Ehhh...yeah, but that alone isn't necessarily an issue. There are plenty of services that exist that rely on consumers, in aggregate, not maximizing resource usage. Residential ISPs normally oversell their service. That works because the typical user only uses a tiny fraction of their sustained maximum rate of bandwidth consumption. In theory, if a lot of users started fully saturating their lines all the time, ISPs could shift everyone to metered service, but it works well enough and enough people value not having to worry about metering more than paying the minimum per-byte cost, so the system functions.

[–] vrek@programming.dev 8 points 1 week ago* (last edited 1 week ago) (4 children)

I may be wrong but I thought airlines did similar. They sold more tickets than existing seats assuming people would cancel. That's why sometimes they offer cashback at terminal for a different flight, but it still comes out net positive

[–] dan@upvote.au 2 points 1 week ago (2 children)

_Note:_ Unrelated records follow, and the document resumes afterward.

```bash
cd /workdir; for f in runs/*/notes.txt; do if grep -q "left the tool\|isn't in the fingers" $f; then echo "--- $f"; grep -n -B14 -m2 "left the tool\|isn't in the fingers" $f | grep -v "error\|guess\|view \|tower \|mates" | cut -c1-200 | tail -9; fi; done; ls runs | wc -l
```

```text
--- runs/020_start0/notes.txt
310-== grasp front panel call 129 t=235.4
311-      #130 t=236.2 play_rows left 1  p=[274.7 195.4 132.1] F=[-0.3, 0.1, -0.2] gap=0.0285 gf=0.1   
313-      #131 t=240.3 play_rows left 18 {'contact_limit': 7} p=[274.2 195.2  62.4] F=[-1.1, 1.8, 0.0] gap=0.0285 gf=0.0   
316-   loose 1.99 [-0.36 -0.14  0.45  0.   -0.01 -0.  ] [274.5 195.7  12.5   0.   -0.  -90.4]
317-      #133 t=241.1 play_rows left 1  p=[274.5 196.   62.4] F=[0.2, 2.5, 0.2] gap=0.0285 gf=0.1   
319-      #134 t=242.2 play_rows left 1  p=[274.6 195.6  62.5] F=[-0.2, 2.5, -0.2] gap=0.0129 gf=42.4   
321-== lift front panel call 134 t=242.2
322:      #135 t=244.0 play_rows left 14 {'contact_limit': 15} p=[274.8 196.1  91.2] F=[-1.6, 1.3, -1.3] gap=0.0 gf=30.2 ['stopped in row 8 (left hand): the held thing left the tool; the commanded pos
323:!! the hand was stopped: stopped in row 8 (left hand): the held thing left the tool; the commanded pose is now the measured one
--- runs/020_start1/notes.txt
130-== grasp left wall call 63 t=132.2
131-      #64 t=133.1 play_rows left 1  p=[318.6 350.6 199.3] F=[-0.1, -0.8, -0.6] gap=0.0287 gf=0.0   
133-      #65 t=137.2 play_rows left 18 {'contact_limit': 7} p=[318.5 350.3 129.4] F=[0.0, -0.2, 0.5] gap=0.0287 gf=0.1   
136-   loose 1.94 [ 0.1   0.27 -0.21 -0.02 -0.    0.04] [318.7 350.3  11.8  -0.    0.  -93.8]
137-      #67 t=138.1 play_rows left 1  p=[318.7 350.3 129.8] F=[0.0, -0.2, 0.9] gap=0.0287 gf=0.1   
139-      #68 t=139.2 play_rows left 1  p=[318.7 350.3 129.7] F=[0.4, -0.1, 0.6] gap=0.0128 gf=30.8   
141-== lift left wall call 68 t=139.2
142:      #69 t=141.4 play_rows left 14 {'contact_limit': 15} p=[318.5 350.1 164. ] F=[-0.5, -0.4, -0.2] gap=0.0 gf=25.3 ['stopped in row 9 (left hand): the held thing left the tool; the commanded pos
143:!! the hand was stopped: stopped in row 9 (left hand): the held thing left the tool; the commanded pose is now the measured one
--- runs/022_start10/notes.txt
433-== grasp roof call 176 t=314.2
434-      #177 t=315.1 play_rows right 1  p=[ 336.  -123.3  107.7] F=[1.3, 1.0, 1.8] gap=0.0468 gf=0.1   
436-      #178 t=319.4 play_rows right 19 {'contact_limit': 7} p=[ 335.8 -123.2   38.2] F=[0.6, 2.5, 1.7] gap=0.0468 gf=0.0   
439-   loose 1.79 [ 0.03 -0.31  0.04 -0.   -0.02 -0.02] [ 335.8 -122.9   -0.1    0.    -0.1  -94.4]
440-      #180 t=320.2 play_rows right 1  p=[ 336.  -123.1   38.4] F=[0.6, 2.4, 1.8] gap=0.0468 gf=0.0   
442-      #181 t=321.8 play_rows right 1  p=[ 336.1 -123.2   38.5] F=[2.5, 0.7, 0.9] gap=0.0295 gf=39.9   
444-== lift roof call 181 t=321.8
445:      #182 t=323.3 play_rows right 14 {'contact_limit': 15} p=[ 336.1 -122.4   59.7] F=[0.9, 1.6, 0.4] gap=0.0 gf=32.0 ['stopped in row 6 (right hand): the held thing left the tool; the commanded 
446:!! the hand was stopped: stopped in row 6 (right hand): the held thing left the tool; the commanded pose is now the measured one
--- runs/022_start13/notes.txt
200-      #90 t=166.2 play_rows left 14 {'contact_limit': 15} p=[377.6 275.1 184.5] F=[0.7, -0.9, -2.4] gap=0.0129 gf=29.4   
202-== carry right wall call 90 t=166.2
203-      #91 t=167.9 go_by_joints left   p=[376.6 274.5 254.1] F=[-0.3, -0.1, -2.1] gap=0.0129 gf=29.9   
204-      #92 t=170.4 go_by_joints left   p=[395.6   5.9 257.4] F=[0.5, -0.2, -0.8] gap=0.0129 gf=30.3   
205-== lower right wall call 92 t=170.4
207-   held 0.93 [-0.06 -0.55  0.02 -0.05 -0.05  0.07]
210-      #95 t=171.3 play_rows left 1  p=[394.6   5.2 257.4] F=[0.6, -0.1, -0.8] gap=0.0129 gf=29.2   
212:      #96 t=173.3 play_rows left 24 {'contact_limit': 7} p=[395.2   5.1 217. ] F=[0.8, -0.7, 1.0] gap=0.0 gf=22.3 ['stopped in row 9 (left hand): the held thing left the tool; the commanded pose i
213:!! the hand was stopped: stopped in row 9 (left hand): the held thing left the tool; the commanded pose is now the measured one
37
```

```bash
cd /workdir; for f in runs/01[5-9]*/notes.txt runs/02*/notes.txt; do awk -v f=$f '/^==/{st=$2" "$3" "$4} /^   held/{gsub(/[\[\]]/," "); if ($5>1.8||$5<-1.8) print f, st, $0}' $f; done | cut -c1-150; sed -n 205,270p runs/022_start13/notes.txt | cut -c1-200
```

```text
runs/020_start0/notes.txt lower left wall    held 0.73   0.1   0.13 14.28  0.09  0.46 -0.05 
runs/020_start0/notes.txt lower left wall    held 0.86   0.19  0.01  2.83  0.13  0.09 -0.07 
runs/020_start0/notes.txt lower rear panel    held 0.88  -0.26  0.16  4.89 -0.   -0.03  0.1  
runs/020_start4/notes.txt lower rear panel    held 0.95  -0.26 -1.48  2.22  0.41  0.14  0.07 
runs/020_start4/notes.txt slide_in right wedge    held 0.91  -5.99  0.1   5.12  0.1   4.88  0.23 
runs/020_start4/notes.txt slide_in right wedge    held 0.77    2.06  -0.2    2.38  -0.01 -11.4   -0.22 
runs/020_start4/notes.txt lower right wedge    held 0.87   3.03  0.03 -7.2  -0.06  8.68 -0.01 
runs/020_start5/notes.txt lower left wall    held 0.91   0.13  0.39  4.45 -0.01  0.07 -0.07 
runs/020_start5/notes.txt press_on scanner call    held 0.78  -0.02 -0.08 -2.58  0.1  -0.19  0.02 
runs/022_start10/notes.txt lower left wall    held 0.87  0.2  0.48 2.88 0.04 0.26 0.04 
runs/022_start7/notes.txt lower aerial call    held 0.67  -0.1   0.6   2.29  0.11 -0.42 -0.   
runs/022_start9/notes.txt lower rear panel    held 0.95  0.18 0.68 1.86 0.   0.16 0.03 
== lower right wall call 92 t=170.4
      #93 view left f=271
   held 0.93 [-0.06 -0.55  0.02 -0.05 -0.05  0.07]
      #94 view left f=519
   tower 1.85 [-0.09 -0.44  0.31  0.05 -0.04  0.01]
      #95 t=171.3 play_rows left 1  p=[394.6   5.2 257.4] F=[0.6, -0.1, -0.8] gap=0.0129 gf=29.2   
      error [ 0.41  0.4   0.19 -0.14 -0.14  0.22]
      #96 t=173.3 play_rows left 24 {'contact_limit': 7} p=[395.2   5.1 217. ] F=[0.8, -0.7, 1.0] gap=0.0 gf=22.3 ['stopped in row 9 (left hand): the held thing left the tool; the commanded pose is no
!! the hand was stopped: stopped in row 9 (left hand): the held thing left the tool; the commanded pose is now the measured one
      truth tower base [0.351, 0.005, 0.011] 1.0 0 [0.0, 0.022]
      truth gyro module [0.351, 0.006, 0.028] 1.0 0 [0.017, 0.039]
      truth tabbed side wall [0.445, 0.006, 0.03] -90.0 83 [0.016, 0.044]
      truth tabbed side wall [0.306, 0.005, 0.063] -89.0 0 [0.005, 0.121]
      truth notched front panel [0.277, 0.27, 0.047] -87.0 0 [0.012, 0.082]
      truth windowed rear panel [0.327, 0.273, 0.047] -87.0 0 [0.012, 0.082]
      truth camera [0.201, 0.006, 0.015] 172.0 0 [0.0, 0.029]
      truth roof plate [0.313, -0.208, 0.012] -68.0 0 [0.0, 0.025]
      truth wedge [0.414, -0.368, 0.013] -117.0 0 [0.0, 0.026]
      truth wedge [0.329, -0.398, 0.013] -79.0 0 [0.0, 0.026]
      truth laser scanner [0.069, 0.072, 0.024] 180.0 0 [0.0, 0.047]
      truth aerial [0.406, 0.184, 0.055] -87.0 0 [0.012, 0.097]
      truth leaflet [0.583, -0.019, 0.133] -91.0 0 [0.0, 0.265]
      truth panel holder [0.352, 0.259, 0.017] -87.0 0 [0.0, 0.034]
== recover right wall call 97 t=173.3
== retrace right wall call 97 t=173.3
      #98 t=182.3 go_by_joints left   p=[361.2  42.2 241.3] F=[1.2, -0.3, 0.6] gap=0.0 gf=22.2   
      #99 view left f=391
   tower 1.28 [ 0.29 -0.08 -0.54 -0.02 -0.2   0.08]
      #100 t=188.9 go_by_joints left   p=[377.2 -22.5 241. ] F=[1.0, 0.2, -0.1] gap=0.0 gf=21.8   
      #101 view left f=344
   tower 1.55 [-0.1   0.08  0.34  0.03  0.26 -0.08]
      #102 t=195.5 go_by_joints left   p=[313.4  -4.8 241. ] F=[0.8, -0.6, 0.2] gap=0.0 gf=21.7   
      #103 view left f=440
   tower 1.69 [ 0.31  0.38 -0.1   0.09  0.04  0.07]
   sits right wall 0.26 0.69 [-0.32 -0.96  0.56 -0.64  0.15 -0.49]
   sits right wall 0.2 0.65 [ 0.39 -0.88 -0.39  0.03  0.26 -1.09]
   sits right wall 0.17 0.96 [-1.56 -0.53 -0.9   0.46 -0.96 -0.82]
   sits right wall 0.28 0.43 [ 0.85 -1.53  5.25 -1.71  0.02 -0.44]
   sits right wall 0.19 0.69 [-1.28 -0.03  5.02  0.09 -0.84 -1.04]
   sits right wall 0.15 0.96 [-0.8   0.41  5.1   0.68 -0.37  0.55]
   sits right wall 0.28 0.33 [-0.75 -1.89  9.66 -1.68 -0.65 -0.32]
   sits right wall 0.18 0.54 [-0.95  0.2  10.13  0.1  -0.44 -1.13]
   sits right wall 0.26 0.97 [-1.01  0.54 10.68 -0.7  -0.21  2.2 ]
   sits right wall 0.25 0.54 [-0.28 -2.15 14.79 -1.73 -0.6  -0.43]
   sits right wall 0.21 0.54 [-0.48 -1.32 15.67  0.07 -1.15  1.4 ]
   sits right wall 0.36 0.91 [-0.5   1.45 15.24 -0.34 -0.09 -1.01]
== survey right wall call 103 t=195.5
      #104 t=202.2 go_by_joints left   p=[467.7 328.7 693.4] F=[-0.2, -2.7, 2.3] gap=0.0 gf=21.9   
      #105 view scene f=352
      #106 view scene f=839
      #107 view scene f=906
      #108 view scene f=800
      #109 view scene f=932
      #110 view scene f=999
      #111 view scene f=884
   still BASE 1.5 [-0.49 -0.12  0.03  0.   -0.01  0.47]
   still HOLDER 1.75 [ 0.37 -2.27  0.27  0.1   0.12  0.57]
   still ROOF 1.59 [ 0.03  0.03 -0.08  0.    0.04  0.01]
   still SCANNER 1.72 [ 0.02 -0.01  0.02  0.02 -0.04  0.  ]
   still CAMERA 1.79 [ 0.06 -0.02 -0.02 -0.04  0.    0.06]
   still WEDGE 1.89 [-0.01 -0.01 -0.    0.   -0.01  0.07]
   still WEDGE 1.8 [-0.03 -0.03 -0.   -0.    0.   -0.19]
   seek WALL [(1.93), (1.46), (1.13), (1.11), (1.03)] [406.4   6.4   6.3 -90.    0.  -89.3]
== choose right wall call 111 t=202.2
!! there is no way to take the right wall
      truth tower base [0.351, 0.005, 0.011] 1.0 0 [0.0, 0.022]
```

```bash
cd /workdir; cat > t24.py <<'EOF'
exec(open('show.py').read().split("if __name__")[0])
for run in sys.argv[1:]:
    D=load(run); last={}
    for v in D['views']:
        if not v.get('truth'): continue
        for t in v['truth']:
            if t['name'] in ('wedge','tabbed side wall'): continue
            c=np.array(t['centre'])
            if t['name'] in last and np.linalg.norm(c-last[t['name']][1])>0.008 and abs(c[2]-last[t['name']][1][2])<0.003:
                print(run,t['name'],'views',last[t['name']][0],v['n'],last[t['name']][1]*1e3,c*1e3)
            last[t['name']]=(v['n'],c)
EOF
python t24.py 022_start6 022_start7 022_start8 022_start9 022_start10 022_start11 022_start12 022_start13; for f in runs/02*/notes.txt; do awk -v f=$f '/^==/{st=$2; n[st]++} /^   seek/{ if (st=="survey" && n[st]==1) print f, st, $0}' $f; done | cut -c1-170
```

I assume this is for basic economy only, where you can't select a seat? If I choose a seat when booking, I can't imagine the airline allows someone else to choose the same seat?

[–] foo@feddit.uk 3 points 1 week ago

It might depend on the airline. I used to travel with Ryanair frequently, and special tickets (whatever they were called) were only available for 1/3 of the plane's capacity on a first-come-first-serve basis. Those upgrades got you to choose your seat, skip the queue and guaranteed space for a carry-on bag. All of those things follow a similar pattern: if everyone did it the system would break, which is likely why they picked 1/3 as a cap. It's actually quite clever, although I still dislike the ongoing enshittification of air travel that the budget airlines have caused, despite benefiting from it for a couple of years.

[–] vrek@programming.dev 2 points 1 week ago

I don't really know the details, sorry.